There are many other similar real-life stories:
- When Pixar released Toy Story as their first feature-length movie back in 1993, it seemed to many people like a rookie company full of hotshots achieving overnight success. But what many people don’t know is that, before Toy Story, Pixar had already spent a full decade creating small short films shown at independent festivals that most people had never seen or even heard of.
- FedEx nowadays has annual revenue of over $3 billion, and its iconic logo adorns packages and trucks across the country. But after FedEx was founded in 1971, it took four years to even start breaking even financially. At one particularly fraught point, FedEx founder Fred Smith had to gamble $5,000 at a Las Vegas blackjack table to be able to earn enough to pay a fuel bill that they needed to pay that week.
- Tesla Motors and its iconic founder Elon Musk capture the public imagination these days, but what many people don’t know is that Tesla is already over 10 years old – it was incorporated back in 2003. It survived for years on a US Department of Energy loan and by developing components for Toyota and Mercedes as it gradually built out its own custom-built cars from scratch.
So where does this leave us in regards to growth-hacking?
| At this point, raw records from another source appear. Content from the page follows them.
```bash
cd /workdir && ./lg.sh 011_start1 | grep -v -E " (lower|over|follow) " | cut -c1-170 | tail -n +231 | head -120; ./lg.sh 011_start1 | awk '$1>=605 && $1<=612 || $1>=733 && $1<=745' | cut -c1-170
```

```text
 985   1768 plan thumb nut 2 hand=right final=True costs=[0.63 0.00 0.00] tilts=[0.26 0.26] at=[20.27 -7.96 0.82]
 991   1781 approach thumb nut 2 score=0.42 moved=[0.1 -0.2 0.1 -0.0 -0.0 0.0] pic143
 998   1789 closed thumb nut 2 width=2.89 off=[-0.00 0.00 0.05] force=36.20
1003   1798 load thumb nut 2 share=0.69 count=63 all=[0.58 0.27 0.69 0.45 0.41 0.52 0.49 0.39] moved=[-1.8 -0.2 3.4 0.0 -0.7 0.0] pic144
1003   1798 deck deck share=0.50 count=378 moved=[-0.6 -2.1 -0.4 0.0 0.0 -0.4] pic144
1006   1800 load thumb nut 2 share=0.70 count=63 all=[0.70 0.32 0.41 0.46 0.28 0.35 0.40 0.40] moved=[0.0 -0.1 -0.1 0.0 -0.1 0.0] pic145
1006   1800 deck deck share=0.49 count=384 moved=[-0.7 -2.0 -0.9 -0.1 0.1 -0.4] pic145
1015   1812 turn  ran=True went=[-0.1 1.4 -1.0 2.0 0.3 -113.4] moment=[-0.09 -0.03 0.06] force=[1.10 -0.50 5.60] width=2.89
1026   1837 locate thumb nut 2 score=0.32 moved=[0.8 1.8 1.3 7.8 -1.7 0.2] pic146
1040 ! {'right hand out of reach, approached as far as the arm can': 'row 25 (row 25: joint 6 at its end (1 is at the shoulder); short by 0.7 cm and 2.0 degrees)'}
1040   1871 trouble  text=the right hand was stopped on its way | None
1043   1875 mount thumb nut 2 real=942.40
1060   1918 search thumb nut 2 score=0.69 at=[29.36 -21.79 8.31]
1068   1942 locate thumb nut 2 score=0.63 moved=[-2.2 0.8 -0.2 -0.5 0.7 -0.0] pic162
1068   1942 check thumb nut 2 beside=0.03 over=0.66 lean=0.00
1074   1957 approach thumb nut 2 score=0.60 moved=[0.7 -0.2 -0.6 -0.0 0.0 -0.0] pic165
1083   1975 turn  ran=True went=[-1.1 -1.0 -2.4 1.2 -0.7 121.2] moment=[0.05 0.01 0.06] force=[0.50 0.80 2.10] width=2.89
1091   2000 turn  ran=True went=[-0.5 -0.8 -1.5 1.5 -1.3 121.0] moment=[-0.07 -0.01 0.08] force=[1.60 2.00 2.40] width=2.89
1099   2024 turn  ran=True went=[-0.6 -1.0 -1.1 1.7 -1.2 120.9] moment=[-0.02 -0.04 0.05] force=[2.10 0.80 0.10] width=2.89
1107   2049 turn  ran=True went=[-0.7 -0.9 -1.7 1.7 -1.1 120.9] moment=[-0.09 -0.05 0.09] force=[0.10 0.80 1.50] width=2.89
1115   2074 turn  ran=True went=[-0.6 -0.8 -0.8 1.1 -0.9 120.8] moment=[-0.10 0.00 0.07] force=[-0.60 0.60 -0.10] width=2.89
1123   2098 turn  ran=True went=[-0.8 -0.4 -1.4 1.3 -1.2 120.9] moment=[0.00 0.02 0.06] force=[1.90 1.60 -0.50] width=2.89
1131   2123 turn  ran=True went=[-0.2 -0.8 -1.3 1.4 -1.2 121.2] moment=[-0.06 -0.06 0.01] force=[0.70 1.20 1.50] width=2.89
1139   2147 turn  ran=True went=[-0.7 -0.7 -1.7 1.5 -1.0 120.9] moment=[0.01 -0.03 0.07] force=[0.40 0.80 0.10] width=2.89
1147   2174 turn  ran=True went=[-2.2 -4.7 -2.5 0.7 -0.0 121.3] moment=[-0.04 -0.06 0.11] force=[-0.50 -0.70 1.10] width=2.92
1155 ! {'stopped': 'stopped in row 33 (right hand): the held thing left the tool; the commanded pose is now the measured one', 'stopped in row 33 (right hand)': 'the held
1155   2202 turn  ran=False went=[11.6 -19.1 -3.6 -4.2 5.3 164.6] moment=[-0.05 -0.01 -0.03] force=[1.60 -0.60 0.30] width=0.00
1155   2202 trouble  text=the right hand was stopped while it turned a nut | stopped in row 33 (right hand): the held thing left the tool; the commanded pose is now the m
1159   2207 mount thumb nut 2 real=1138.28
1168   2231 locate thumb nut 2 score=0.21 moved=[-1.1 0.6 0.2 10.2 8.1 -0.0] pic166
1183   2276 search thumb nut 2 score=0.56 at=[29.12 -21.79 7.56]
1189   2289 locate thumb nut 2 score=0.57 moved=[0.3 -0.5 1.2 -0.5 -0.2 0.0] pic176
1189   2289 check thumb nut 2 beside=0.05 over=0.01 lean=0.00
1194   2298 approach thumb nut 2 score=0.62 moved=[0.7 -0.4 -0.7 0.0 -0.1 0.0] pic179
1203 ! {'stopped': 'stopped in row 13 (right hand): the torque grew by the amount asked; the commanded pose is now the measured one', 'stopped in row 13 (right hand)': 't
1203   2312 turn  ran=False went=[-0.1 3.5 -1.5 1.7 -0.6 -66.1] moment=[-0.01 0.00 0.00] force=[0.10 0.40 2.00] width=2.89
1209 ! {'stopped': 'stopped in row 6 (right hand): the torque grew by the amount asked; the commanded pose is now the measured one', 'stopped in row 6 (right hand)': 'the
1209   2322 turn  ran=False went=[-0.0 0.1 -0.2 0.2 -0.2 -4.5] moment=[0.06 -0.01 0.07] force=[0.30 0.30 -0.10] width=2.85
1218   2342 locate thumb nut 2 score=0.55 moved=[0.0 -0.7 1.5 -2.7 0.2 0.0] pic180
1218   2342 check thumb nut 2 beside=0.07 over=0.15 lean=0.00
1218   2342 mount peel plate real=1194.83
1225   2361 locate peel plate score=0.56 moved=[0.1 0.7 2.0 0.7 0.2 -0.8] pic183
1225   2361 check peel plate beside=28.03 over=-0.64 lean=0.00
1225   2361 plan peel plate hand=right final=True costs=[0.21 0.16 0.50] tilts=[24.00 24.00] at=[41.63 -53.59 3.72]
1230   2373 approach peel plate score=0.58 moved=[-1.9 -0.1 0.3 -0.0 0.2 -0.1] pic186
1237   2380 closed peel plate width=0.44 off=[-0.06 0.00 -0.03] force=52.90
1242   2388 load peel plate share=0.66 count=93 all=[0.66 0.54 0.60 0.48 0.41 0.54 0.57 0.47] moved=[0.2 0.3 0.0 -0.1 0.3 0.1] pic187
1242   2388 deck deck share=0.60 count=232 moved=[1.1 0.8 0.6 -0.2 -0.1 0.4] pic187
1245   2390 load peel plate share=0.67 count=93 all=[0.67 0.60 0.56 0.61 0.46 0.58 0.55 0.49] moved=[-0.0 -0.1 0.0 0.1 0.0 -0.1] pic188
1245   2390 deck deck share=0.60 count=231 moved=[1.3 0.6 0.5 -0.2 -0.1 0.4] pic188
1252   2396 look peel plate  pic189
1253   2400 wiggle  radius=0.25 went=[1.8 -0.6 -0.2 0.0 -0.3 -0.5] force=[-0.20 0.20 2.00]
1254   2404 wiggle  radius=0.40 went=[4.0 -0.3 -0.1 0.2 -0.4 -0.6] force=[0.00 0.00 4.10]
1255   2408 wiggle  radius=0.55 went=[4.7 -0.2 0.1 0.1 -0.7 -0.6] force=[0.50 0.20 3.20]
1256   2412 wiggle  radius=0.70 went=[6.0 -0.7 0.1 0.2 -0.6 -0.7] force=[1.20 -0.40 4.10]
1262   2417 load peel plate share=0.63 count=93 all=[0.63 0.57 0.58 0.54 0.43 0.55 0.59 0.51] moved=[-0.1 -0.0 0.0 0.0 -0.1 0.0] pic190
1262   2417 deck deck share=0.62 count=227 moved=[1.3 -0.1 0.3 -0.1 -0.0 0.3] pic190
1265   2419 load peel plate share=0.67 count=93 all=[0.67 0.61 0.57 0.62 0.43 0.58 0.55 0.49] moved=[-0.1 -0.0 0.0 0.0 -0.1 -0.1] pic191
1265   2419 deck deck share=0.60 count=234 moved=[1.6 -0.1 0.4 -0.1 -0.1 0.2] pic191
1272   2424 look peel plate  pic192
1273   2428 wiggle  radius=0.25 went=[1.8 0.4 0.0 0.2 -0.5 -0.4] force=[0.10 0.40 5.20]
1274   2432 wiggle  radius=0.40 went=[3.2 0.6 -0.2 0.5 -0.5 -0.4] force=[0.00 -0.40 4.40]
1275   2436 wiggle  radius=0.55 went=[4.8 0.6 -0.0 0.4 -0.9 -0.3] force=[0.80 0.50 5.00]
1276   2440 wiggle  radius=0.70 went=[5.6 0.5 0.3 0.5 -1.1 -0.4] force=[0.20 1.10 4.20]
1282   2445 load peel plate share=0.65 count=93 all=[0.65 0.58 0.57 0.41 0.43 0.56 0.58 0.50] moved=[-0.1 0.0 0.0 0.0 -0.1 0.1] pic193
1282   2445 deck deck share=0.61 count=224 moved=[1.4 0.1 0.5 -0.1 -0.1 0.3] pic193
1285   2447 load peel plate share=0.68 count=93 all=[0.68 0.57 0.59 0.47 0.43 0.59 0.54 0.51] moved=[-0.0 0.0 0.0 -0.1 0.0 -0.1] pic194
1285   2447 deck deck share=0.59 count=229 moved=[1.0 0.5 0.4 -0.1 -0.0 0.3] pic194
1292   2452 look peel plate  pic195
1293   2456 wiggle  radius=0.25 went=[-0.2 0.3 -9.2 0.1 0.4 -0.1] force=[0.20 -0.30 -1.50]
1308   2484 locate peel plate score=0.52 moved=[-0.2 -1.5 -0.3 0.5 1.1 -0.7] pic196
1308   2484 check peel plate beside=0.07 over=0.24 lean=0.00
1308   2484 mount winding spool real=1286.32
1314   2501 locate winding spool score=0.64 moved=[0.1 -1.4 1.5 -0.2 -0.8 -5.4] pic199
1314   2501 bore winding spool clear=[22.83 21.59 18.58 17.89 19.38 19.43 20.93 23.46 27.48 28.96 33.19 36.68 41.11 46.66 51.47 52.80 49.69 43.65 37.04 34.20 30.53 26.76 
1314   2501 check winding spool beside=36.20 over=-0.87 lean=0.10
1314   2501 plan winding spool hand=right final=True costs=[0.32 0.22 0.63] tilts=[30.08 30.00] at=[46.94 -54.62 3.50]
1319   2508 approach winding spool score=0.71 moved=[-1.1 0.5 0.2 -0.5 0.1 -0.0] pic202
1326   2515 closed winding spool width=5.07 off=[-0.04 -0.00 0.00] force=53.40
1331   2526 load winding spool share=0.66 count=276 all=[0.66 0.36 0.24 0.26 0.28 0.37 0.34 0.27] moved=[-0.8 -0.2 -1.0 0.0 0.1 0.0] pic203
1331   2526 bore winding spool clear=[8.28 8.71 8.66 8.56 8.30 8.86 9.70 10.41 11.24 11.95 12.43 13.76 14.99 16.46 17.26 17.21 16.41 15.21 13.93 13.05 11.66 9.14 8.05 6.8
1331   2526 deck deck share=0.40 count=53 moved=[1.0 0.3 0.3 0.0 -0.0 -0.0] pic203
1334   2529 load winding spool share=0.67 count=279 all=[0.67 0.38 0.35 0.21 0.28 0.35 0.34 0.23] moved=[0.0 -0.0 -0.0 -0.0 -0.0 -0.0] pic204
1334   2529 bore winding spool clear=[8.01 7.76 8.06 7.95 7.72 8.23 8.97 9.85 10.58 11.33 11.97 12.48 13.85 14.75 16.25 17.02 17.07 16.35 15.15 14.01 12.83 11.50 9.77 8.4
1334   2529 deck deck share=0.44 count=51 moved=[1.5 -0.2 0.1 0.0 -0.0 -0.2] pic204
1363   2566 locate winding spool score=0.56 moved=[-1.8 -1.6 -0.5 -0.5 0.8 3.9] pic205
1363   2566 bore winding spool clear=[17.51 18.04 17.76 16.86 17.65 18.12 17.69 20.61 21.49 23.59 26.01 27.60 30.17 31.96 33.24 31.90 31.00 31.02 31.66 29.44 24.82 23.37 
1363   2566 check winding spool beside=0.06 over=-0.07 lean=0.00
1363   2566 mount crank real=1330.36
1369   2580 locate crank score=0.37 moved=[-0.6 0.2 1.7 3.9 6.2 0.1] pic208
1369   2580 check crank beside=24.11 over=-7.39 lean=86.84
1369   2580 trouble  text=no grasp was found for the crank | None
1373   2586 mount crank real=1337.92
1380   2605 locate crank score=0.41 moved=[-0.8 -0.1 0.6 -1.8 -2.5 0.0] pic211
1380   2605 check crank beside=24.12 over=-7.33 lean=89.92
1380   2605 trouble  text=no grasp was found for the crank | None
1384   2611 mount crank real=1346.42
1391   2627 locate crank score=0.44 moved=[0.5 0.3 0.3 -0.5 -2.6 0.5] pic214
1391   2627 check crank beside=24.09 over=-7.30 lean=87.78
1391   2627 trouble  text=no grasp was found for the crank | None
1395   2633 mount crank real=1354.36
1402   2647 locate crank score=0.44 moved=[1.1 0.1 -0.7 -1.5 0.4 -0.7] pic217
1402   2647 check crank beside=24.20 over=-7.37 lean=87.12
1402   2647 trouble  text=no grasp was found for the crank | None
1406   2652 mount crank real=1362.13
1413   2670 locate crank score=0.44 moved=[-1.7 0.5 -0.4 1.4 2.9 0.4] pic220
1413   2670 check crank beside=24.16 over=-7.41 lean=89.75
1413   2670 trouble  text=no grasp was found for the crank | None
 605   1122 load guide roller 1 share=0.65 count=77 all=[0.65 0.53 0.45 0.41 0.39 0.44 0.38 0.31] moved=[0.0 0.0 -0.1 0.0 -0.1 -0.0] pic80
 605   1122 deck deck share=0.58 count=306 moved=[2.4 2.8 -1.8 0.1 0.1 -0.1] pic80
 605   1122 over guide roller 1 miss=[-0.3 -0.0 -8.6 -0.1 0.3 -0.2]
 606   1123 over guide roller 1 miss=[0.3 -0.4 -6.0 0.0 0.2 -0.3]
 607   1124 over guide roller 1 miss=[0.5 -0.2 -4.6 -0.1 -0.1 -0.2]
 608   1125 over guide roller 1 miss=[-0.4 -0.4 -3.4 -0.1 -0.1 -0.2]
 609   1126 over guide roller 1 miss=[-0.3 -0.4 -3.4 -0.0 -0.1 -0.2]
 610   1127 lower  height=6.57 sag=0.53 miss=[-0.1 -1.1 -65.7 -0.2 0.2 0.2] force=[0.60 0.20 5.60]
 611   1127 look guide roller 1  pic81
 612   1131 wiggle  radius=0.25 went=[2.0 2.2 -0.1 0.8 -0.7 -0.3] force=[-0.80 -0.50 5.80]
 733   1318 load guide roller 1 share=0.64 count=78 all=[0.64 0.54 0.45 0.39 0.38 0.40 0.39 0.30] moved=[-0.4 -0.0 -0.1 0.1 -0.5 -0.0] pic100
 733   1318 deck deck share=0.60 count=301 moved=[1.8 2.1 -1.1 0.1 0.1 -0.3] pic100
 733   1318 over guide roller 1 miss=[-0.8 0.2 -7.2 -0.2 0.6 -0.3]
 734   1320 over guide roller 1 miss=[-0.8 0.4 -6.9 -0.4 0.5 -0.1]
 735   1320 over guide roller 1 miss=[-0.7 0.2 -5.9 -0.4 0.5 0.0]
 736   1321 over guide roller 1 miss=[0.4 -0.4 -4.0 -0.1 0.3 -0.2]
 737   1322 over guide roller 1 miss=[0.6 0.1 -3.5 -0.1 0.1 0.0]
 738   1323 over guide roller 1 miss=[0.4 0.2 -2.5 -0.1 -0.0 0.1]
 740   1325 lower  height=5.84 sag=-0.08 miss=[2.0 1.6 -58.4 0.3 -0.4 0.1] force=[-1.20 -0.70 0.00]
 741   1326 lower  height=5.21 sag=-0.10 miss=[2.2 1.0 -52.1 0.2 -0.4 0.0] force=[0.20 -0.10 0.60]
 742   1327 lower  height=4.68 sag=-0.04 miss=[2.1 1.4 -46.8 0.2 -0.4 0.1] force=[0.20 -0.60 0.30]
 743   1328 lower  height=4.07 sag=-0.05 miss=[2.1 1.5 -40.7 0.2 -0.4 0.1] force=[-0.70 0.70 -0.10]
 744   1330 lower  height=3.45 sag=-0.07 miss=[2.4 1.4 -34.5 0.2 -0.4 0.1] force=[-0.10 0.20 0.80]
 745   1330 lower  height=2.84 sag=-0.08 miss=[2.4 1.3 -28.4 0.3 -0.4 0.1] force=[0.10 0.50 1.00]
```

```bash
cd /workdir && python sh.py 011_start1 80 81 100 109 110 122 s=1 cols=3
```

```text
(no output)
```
By all means, read the growth-hacking blogs and try some of the tactics that have worked for other companies! Maybe they will work for you too, and you’ll never know unless you try. But don’t put all your hopes into these “quick and easy hacks” exclusively. Make sure you’re also plugging away on activities focused around long-term, sustainable growth as well. If you’re in marketing, maybe that means putting in the hours figuring out what exactly defines your brand and what you represent, or maybe it means methodically building out a content library that answers the different types of questions and objections you hear people say about your product or service. If you’re in sales, maybe it means spending time reconnecting with 5 people in your personal contact list every day to maintain your network and your top-of-mind awareness with people. If you’re a Product Manager, maybe it means doing continuous user testing to understand what exactly which aspects of your product are bringing people the most value and why, so that you can be continuously improving your product based on that feedback.
Whatever your role is, you need to make a discipline of doing things that will increase your value 5 to 10 years down the road, in addition to increasing your value in the next month or two. It can be tough, but don’t give up! That way, when many of the people pursuing strict “growth hacking” end up burning out and giving up, you’ll be the last one standing – and you will win the long game.